Tradução do artigo para o Português:
"MISTÉRIO DO DIRIGÍVEL.
Diz-se por toda parte neste momento que o ar está cheio de mistério — do mistério do dirigível. Isto está ligado não tanto com o que se sabe ter sido realizado no campo da aviação, mas sim com o que se suspeita ter sido realizado, e mantido em segredo para uso em tempo de guerra por uma ou outra das grandes nações da Terra.
Há poucos dias, surgiu um boato vindo do Pacífico (que, a propósito, é um bom e vasto lugar para se começar um boato) de vestígios da visita de um dirigível tendo sido descobertos no que o falecido Sr. Daniel O'Rourke teria chamado de uma ilha "dissoluta"*. E apenas esta manhã ouvimos algo mais do que um boato, vindo de mais perto de casa, ou de não mais longe, de fato, do que Dobroyd.
Um cavalheiro cuja mera aparência parecia garantir a verdade de sua declaração fez uma visita ao escritório do "Call" e, com uma voz e de uma maneira que quase atestavam, por si mesmas, a verdade, contou uma história estranha. O cavalheiro deu seu nome como Sr. J. Jehosophat Bynks, da Avenida Currybundy, Bexley, e disse que na noite anterior, ele e uma dupla de amigos foram a Dobroyd, como era frequentemente o costume deles, para passar a noite pescando. Eles estavam ocupados no esporte quando, por volta das 21h30, um deles, o Sr. Obadiah W. Tonkyns, da Parada Boilabillo, Carlton, por acaso olhando para a lua nascente, viu no que, de acordo com um termo náutico, acreditamos que seria chamado de seu "olho", algo que se assemelhava a um pássaro gigantesco avançando rapidamente em direção à terra, vindo do leste sobre o mar.

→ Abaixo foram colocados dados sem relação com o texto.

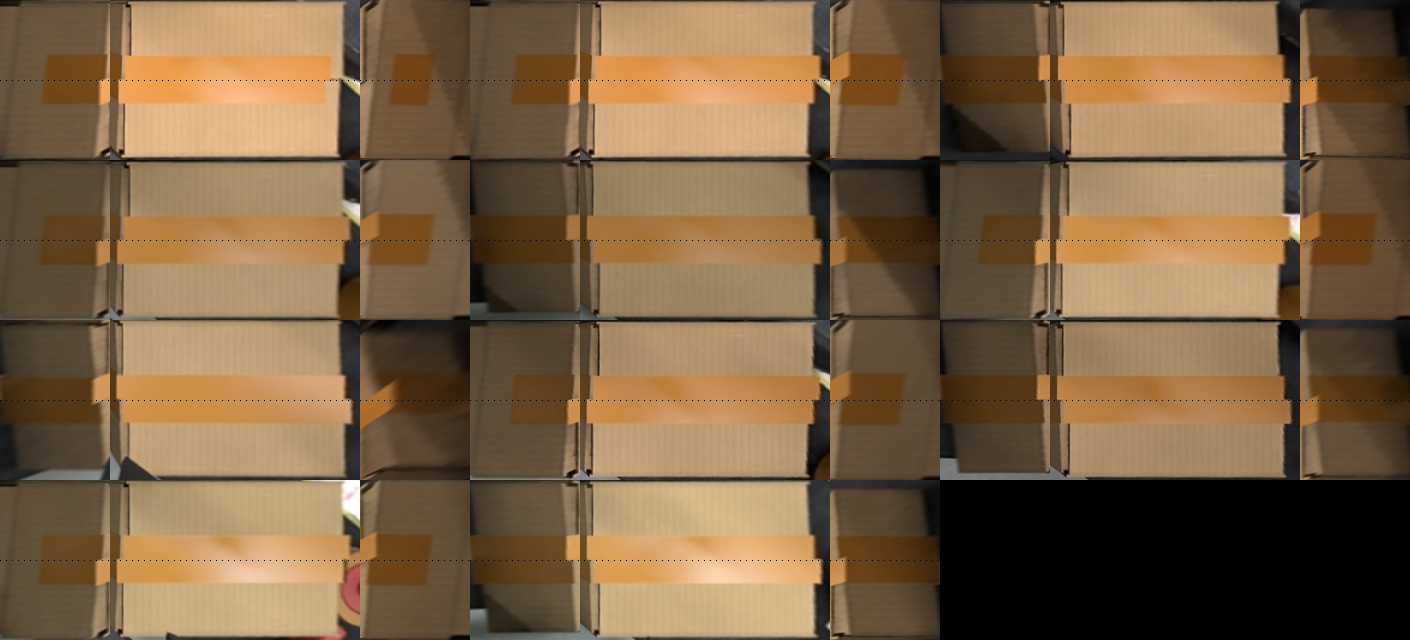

O Sr. Tonkyns chamou a atenção do resto do grupo para esta visão curiosa. E cabe aqui ressaltar que, exceto por uma quantidade muito pequena do que se conhece como confortos médicos, o grupo não tinha consigo absolutamente nada na forma de um estímulo não natural para a imaginação. O estranho objeto avançava com um voo rápido, porém suave e regular, em direção à costa. Quando foi visto pela primeira vez, estava a várias centenas de jardas acima do nível do mar, mas à medida que se aproximava da praia, desceu mais e então pairou acima das cabeças do grupo de pescadores. Ele evidentemente os avistou de repente, porque, sem qualquer tipo de aviso, deu uma bela volta e, com uma rapidez quase inacreditável, sumiu de vista na direção de onde tinha vindo.
No entanto, enquanto o dirigível (pois o visitante misterioso foi facilmente reconhecido como um dirigível) girava, alguns pequenos objetos foram vistos caindo dele e, ao serem recolhidos, descobriu-se que eram uma fatia de salsicha de alho, um pepino em conserva e um pouco de chucrute. Relatamos a história do Sr. Bynks exatamente como ele nos transmitiu, sem qualquer embelezamento ou verbosidade.
O próprio Sr. Bynks recusou-se a tirar quaisquer conclusões do que ele e seus amigos viram, ou a fazer de qualquer forma conjecturas a respeito disso. Ele é um cavalheiro de aparência e modos muito calmos e, além de estar preparado para mostrar a qualquer visitante em seu endereço as coisas que pareciam ter caído do dirigível, ele afirma categoricamente que não pode dizer mais nada sobre todo o ocorrido além do que é relatado aqui. Ao mesmo tempo, ele deseja ressaltar que quem estiver desejoso de ver o que pode ser chamado de as cinzas* do dirigível é melhor ser rápido, porque elas não vão se conservar por muito tempo."
Nota de tradução: * No segundo parágrafo, a expressão "dissolute island" (ilha dissoluta/devassa) é provavelmente um trocadilho ou erro intencional do personagem citado (Daniel O'Rourke) para "desolate island" (ilha desolada).
Nota de tradução: * No último período, o texto usa o termo "airship ashes" (cinzas do dirigível), o que parece ser uma ironia humorística do jornal da época ou do próprio entrevistado para se referir aos restos de comida que caíram (a salsicha, o pepino e o chucrute), já que ele avisa que "não vão se conservar por muito tempo" (vão estragar).